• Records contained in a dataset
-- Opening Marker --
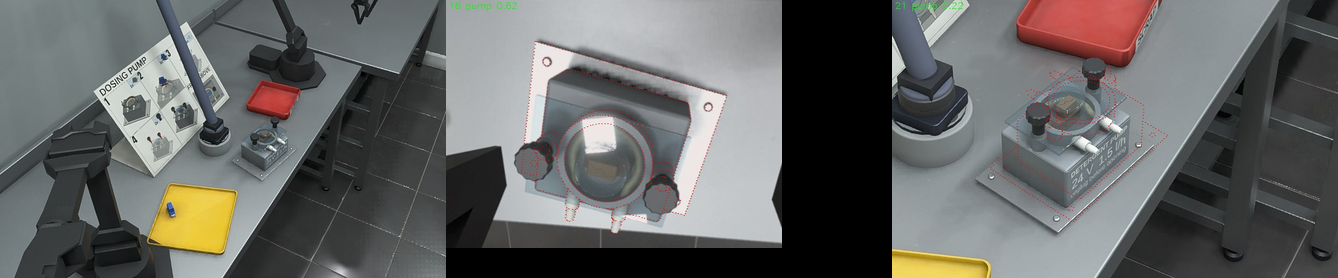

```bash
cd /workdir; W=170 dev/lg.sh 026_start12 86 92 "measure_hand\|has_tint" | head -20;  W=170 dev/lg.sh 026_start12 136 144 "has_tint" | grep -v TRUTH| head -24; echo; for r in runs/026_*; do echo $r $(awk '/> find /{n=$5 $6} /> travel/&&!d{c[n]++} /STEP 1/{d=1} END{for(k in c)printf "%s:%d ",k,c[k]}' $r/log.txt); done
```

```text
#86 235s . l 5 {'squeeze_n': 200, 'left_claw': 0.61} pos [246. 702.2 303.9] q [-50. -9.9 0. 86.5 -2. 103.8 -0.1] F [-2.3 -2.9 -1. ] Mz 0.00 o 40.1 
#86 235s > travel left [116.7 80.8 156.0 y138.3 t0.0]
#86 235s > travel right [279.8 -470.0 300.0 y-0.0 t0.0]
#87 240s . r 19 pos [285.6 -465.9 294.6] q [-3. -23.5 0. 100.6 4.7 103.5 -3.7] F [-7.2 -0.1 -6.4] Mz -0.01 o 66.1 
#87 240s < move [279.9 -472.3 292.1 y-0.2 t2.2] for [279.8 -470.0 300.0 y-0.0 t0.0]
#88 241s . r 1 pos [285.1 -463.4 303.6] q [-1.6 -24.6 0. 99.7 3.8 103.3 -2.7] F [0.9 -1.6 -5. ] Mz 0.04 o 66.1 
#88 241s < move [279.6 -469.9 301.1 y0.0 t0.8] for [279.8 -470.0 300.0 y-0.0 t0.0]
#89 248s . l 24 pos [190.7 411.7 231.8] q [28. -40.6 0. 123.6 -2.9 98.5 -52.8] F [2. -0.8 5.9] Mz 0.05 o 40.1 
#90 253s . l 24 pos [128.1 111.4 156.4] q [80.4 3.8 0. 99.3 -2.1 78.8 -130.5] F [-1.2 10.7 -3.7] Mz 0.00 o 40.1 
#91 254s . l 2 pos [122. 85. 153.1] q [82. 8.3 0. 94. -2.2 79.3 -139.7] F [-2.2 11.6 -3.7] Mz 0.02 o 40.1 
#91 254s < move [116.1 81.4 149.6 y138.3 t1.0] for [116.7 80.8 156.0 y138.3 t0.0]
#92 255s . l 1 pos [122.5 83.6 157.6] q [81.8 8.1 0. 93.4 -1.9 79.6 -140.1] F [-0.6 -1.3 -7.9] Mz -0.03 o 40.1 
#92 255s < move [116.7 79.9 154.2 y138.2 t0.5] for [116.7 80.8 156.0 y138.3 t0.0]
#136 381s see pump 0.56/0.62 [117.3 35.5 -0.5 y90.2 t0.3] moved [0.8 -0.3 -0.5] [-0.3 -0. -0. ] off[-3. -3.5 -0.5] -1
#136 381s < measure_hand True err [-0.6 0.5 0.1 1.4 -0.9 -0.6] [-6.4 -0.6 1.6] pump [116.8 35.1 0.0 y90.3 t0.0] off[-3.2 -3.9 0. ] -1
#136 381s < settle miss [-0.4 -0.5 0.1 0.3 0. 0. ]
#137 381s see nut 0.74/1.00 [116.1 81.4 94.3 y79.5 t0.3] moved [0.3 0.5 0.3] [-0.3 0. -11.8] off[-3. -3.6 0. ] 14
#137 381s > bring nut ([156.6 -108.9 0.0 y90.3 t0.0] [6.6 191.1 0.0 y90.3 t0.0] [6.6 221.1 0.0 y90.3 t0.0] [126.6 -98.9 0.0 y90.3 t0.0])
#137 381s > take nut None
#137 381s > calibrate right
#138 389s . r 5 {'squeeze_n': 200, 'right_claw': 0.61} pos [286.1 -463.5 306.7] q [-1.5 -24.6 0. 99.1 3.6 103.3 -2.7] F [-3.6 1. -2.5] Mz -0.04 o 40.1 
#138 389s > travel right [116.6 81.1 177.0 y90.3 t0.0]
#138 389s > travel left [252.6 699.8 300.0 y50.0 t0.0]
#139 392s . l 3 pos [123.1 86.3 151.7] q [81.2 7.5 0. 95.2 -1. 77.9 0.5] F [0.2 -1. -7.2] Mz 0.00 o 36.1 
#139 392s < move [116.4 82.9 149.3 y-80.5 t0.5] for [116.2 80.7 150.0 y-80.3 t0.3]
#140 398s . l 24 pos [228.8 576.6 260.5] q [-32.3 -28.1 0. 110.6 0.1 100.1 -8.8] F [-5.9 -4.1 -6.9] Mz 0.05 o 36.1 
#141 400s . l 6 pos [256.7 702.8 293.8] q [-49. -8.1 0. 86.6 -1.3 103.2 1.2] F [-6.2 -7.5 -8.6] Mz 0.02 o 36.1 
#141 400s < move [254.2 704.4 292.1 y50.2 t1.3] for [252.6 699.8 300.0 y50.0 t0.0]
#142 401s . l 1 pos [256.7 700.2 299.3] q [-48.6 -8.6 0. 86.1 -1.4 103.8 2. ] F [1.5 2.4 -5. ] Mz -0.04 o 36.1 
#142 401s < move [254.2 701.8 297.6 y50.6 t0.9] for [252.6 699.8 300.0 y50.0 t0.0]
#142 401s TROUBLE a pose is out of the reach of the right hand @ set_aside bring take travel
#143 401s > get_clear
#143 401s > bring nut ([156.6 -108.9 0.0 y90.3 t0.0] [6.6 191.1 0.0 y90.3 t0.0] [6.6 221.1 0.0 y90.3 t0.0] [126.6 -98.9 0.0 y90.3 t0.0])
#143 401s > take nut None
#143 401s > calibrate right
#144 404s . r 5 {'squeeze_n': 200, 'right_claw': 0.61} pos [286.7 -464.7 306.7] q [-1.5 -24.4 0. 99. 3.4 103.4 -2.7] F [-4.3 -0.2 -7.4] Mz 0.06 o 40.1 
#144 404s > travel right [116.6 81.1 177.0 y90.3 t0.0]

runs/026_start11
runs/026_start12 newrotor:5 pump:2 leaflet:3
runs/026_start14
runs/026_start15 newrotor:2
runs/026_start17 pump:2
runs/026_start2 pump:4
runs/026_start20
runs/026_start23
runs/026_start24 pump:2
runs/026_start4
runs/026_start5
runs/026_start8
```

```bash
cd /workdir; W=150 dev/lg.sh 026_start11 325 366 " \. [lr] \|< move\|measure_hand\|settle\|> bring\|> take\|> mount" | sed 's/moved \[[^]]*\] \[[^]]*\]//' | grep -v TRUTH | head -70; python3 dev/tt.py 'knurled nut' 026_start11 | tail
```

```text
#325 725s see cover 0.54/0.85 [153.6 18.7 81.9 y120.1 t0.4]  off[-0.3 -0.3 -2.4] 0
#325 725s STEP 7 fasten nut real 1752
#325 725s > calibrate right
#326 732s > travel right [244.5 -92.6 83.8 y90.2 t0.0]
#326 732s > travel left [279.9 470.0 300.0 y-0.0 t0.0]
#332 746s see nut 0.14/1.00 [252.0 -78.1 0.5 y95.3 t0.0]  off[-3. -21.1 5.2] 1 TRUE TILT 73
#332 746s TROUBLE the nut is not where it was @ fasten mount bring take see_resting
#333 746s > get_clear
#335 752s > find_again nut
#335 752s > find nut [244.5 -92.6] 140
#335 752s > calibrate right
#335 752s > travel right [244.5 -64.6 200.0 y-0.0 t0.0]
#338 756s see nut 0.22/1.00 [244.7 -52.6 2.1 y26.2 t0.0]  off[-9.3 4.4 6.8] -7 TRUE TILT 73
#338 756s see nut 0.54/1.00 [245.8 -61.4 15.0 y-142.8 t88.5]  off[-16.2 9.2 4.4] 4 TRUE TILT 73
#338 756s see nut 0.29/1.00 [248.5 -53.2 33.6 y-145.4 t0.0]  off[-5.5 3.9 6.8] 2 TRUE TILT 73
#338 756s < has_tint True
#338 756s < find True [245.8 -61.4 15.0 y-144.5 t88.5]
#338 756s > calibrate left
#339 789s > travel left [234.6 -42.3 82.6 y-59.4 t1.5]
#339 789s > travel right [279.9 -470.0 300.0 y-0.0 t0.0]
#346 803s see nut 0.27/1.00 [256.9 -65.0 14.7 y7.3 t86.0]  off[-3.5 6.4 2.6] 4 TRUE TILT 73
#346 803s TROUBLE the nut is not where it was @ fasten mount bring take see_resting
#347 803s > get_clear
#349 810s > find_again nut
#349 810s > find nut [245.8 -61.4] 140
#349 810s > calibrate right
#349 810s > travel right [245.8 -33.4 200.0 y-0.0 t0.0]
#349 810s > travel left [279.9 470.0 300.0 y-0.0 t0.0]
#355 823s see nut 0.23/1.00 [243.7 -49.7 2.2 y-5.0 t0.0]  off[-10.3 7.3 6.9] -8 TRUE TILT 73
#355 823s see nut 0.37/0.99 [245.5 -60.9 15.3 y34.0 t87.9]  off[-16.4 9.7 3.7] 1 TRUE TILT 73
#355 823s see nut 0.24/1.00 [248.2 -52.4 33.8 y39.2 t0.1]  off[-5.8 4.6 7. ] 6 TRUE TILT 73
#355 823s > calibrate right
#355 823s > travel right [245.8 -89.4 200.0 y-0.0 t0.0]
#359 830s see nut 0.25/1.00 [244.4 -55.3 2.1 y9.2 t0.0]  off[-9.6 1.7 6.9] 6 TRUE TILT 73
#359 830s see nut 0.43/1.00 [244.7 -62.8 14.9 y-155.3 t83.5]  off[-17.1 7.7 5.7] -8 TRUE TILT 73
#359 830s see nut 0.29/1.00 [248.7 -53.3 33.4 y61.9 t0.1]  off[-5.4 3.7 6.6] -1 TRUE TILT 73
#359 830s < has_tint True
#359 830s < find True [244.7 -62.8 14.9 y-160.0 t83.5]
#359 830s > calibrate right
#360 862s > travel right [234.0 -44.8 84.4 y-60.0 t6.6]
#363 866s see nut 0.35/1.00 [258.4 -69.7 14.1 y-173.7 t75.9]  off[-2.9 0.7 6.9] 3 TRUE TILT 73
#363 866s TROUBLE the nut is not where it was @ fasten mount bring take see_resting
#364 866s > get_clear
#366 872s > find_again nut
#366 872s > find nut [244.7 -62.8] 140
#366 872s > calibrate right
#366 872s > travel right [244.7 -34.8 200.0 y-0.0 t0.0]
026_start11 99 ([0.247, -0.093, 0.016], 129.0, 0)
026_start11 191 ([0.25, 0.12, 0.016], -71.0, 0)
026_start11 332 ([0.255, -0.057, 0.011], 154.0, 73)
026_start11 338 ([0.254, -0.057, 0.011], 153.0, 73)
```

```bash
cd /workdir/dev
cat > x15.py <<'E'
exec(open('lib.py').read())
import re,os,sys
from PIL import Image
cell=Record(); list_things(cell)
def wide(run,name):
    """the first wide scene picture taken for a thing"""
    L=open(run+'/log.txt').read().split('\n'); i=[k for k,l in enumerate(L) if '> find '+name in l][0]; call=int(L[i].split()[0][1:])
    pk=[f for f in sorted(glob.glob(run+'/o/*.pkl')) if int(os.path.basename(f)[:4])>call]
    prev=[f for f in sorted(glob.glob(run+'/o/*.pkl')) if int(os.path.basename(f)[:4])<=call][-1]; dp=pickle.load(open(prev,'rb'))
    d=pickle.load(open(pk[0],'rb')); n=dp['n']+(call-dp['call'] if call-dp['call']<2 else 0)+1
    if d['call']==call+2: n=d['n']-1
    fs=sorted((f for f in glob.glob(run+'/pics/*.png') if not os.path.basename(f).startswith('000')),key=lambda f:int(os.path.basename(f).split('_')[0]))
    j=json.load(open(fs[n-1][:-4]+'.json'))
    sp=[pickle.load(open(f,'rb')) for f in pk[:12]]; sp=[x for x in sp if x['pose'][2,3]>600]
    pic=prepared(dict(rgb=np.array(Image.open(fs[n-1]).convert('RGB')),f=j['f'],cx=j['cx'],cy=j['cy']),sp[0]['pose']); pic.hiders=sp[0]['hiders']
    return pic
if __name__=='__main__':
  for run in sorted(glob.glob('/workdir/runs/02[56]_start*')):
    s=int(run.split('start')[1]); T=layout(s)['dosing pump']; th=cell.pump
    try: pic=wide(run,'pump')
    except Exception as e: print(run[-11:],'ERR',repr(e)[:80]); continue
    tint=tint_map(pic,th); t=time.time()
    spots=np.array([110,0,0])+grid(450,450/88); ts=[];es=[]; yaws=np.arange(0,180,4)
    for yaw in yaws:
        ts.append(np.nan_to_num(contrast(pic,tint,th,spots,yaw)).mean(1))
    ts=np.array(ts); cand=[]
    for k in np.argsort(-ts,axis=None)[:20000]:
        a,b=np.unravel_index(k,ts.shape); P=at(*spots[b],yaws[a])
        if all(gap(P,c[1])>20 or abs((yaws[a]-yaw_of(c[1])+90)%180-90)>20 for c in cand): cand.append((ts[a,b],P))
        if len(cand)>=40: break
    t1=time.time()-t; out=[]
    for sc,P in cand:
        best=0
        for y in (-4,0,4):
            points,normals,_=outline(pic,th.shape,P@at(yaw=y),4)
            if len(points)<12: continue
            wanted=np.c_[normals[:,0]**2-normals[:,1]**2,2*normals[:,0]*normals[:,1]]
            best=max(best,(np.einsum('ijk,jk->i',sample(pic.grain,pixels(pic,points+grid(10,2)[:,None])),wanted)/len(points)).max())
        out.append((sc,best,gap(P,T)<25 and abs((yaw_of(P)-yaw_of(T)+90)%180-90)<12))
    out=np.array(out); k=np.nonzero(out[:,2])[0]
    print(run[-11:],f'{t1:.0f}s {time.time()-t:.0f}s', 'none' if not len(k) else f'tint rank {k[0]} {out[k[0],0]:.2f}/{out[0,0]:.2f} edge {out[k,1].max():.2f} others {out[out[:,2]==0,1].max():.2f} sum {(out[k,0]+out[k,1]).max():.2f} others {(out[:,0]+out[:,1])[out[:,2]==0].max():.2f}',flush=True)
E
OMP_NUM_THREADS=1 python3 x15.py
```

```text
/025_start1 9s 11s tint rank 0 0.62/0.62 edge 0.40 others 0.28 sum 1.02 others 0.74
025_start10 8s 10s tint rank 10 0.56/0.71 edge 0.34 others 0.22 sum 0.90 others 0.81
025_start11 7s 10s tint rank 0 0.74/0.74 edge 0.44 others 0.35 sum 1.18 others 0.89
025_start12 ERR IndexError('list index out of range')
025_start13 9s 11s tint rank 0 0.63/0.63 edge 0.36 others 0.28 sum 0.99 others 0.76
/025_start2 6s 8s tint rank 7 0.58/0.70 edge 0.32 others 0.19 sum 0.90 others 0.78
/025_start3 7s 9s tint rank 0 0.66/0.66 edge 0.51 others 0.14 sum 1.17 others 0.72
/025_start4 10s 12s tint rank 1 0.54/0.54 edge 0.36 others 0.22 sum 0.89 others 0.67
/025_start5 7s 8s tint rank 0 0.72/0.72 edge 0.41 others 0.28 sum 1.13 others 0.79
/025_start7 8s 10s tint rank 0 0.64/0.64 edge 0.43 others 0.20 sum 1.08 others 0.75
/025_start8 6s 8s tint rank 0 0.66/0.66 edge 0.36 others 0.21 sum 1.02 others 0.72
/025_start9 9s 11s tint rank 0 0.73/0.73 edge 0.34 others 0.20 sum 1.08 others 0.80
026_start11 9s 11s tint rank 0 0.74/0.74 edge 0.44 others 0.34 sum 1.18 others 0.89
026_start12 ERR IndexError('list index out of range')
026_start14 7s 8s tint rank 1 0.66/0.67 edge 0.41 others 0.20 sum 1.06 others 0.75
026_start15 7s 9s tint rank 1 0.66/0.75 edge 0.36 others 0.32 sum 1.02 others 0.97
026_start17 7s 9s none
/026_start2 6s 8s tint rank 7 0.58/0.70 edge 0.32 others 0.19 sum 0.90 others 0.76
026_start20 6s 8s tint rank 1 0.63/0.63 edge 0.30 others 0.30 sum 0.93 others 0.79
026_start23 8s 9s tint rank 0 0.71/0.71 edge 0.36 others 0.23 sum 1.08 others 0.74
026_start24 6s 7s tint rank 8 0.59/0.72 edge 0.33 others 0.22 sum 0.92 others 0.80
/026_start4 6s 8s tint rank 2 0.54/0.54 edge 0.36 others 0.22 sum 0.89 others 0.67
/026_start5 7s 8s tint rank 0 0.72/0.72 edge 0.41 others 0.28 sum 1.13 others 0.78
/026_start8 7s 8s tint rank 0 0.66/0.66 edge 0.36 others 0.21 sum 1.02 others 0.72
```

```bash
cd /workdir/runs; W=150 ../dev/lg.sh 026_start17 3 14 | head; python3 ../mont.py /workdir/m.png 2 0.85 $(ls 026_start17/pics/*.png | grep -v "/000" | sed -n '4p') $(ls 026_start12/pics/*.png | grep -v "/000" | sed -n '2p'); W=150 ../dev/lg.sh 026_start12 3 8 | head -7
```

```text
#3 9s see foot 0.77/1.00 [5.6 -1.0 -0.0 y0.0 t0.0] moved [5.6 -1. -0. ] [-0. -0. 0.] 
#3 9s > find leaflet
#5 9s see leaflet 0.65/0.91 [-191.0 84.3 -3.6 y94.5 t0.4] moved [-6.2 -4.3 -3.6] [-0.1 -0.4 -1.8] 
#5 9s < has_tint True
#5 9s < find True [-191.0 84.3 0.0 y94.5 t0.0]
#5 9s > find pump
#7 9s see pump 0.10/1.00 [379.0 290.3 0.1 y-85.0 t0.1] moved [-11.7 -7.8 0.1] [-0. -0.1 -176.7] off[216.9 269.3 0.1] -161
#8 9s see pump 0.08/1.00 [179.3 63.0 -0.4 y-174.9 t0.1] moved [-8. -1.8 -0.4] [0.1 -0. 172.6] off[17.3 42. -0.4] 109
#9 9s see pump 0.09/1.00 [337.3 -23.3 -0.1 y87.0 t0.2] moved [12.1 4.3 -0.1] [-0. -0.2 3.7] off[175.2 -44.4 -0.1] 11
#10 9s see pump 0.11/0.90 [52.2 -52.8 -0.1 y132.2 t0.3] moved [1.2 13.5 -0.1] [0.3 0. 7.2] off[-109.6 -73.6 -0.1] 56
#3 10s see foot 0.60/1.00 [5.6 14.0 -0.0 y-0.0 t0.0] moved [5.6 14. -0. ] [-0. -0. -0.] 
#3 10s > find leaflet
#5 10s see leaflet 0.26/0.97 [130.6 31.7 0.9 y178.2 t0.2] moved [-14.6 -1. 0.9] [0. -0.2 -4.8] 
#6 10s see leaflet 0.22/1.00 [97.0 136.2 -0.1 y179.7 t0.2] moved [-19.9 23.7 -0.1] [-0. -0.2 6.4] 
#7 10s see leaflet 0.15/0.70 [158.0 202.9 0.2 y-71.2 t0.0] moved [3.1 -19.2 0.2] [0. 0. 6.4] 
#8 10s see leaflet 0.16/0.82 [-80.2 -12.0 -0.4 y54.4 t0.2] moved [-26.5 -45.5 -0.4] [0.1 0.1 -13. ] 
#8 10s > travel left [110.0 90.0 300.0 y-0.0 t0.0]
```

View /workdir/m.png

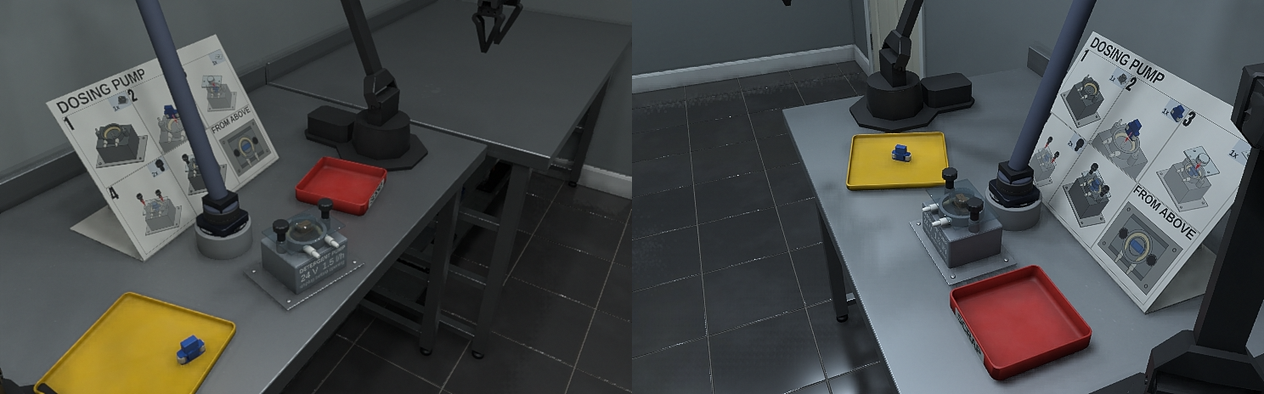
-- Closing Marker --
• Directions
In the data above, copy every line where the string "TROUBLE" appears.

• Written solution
#142 401s TROUBLE a pose is out of the reach of the right hand @ set_aside bring take travel
#332 746s TROUBLE the nut is not where it was @ fasten mount bring take see_resting
#346 803s TROUBLE the nut is not where it was @ fasten mount bring take see_resting
#363 866s TROUBLE the nut is not where it was @ fasten mount bring take see_resting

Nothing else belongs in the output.